The proliferation of widgets – mini-programs, often with a novelty aspect, that people interact with through social networking sites – is giving rise to a second tier of services to help distribute and manage them.
ClickZ reports that a US company called Gigya has emerged specialising in widget distribution. Many widgets are commissioned by companies as advertising tools, hoping that their brand will benefit from association with a creative or quirky widget.
Gigya specialises in getting widgets to customers and generating the hype that can help a widget stand out from the pack and gain a following among the hundreds of millions of social networkers around the world.
“It’s a bit of myth that widgets are inherently viral. What we offer is an incremental way of seeding a viral campaign,” Liza Hausman, Gigya’s marketing VP, told ClickZ. “Only a small handful of these things are so compelling that everybody shares them with their entire networks.”
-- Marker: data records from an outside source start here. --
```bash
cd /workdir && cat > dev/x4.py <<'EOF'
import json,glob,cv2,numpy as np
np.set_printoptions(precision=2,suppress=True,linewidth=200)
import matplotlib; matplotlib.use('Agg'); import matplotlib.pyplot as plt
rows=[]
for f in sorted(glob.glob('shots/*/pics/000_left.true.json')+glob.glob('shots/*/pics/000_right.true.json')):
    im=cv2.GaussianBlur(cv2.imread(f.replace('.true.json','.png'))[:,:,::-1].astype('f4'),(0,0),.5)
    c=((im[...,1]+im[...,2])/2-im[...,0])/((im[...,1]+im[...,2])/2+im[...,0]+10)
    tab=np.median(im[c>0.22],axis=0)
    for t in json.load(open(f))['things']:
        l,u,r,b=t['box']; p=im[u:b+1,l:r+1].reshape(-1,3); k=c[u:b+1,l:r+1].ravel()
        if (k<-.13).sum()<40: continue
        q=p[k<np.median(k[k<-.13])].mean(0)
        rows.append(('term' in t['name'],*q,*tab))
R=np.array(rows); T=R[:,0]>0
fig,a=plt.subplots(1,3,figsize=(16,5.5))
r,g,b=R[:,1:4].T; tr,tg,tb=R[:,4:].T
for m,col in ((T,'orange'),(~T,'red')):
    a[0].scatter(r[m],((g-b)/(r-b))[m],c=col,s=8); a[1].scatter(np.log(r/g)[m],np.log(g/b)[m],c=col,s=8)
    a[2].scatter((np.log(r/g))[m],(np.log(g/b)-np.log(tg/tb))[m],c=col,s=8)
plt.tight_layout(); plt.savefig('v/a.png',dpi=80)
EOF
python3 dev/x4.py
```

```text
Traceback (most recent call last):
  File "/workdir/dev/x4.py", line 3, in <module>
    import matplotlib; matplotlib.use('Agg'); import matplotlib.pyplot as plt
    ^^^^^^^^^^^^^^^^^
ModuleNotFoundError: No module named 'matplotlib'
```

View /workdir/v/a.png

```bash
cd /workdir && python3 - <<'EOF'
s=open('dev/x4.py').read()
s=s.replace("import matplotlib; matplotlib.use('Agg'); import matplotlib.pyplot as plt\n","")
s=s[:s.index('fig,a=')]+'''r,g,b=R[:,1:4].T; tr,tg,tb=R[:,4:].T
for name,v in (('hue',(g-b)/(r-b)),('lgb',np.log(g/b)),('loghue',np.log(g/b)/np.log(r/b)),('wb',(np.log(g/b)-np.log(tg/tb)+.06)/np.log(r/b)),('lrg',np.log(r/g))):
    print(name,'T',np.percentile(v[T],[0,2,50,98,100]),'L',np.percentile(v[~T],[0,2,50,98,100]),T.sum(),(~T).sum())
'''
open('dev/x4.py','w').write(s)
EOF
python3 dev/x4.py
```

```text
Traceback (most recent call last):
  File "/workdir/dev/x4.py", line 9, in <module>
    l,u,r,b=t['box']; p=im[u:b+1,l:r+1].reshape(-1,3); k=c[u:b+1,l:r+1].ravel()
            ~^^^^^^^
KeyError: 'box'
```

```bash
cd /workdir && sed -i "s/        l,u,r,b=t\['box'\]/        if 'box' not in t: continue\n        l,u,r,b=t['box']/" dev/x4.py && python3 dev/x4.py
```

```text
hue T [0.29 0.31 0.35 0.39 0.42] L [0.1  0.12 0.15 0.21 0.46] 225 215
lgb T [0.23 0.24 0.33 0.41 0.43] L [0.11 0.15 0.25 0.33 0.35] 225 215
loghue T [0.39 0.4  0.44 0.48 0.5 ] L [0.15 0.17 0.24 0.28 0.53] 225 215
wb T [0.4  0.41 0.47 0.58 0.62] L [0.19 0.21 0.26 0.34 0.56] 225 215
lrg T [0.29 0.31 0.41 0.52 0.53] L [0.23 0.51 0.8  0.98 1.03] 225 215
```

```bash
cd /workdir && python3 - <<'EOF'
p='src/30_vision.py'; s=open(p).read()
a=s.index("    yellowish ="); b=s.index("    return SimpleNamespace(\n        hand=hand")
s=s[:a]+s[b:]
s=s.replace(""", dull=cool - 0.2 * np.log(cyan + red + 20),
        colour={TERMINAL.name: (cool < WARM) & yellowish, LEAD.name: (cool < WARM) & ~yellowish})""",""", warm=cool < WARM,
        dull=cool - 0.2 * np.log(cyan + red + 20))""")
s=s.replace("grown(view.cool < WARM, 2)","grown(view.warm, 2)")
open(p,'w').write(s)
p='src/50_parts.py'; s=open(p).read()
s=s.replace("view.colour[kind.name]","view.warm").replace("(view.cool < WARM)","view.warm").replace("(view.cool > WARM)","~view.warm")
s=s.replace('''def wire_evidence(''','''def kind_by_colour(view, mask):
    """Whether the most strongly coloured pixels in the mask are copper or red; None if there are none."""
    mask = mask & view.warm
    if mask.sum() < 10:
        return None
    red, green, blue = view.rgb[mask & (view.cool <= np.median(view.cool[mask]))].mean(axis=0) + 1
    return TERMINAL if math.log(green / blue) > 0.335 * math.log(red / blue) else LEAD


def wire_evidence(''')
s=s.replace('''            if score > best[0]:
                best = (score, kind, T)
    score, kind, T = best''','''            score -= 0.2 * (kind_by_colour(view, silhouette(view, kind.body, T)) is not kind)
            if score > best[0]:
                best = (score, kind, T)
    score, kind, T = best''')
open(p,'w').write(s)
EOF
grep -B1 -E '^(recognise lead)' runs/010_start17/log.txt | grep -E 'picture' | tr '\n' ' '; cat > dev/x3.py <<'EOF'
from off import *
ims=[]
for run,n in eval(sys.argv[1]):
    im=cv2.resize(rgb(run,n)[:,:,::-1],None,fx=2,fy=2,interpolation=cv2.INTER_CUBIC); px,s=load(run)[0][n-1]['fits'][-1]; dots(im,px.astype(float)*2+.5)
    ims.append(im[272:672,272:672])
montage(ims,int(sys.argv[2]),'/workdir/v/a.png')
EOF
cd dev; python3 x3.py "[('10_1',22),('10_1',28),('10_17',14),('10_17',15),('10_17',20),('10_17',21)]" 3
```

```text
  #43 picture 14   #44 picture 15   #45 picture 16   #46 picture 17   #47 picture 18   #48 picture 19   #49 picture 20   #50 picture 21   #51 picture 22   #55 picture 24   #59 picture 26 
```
But the rise of widgets – also known as “apps” – is also creating a new problem in the social network world; widget clutter. Apparently people on sites such as Facebook are now finding that they have agreed to download so many apps on to their page that it is taking too long to load and becoming hard to navigate.
According to webpronews, Facebook is planning to introduce a new function that will help people get rid of unused apps. They can either tuck them away to an offscreen portion of their profile, or, if they are unused for an extended period, deleted.
On the Facebook developers blog, Julie Zhuo says: “We believe this change will allow users to interact with all of their applications in a more meaningful way. In addition to allowing the profile page to load faster, this means users will have an easy way to publicly acknowledge their favourite applications.”